• Tag Archives Jen
  • Zoo Interreptus

    Winter                            First Moon of the New Year

    Gabe, Jen, Kate and I settled into the Nissan rental for our trip to the zoo.  We headed down the boulevarded Martin Luther King to Colorado, took a left, south, and followed the signs to the zoo, not far away, especially not far away compared to the zoo…

    This entry was cut short by the call from Jen to go pick up Jon.  The zoo faded into the afternoon as Jen and I drove out Hwy 70 into the Rocky Mountains, crossed Loveland Pass and dropped down its far side to the Arapahoe Ski Area or A-Basin as skiers here call it.

    The clouds had an unreal rose and gold tint and the mountains in front of them looked like a movie set.  We drove up Loveland Pass behind a gasoline tanker truck and descended in 2nd gear.

    Denver traffic coming and going from the mountains during the snow months, especially on weekends, can resemble a good-old fashioned Chicago rush hour, but this particular evening the road had plenty of space.  Ruthie and I scooted home ahead of Jon and Jen.

    On the way out I noticed several vehicles with Co-exist bumper stickers, a sure sign of paganism.  Made me feel good.

    Kate says Jon’s head knock is a serious concussion, the kind that, if repeated, could result in brain trauma.  Nothing to play with.


  • Jon, Jen, Ruth and Gabe

    Winter                   First Moon of the New Year

    Sunny and 54 here in Denver today.  Heading out to the zoo with grandson Gabe and daughter-in-law Jen.

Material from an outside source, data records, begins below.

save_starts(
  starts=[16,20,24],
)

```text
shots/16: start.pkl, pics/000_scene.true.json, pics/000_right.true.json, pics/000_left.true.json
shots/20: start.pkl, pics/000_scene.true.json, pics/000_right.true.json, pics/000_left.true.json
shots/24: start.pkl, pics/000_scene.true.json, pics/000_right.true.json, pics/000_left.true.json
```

    Ruth and Jon drove into the mountains to A-basin at 5:30 this morning.  Ruth has an all day ski lesson while Jon will try to find runs not crowded with newbies.  Not much snow here so the existing runs have become clogged.

    Jon moved out here ten years ago and has taken full advantage of the location.  He skis as often as he can, which means weekly at least in most cases.  He climbs mountains and skies down rugged terrain.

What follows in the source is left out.